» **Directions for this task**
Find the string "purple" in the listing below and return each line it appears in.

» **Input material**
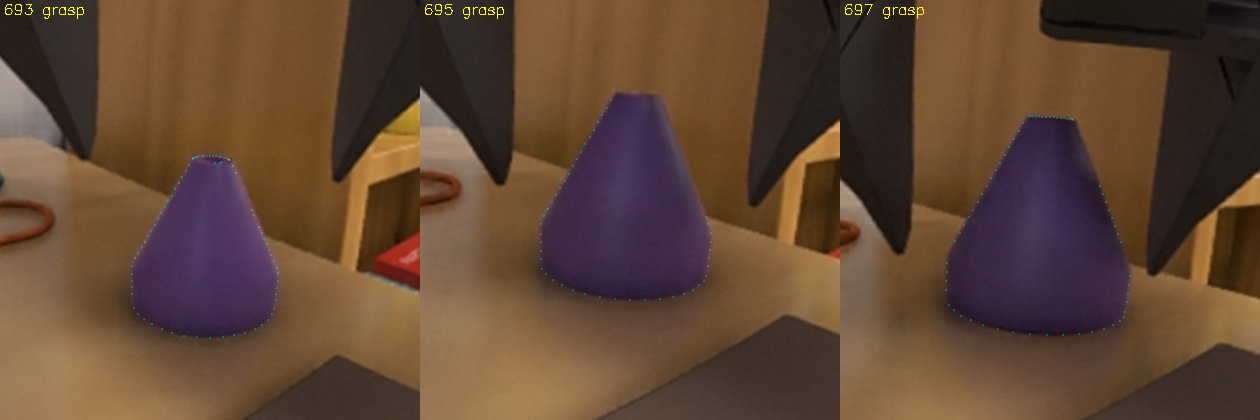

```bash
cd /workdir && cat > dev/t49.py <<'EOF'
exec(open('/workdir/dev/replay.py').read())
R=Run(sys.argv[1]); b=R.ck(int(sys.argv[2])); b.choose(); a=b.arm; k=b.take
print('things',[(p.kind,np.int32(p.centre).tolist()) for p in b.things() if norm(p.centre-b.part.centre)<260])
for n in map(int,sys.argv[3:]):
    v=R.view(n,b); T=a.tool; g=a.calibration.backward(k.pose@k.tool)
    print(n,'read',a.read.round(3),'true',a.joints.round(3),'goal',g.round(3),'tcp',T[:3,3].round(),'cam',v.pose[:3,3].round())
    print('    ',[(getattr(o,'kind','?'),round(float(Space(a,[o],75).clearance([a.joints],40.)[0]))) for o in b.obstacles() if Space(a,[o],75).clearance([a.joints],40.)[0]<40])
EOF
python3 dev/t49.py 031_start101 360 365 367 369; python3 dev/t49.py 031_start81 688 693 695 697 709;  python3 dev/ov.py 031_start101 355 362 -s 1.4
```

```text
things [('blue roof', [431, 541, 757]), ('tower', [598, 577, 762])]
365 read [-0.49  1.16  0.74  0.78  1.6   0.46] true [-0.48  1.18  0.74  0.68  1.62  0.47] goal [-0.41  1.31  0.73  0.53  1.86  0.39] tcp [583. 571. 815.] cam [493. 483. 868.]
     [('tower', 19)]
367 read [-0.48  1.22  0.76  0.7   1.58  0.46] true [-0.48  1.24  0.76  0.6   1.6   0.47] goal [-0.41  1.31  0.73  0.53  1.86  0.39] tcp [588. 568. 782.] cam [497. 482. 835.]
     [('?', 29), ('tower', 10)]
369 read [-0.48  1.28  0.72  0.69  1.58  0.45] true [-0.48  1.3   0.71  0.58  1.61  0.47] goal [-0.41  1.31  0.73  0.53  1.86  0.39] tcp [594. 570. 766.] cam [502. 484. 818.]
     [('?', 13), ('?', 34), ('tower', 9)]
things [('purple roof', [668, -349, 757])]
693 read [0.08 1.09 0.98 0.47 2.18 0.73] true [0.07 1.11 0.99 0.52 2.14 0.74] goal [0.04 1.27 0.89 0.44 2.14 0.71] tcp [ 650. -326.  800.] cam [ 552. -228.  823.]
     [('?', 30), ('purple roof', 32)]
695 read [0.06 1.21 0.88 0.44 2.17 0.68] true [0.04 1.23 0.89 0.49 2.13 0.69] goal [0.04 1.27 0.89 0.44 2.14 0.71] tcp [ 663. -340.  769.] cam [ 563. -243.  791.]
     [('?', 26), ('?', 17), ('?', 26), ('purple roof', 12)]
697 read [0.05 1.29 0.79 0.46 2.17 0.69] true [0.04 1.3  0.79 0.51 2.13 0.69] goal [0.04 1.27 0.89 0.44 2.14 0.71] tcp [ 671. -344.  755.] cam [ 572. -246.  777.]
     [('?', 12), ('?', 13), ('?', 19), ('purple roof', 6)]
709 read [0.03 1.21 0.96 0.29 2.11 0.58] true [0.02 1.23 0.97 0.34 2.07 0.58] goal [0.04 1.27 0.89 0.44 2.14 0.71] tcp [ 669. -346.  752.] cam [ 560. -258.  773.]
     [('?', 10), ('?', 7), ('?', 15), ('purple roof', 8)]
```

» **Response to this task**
things [('purple roof', [668, -349, 757])]
     [('?', 30), ('purple roof', 32)]
     [('?', 26), ('?', 17), ('?', 26), ('purple roof', 12)]
     [('?', 12), ('?', 13), ('?', 19), ('purple roof', 6)]
     [('?', 10), ('?', 7), ('?', 15), ('purple roof', 8)]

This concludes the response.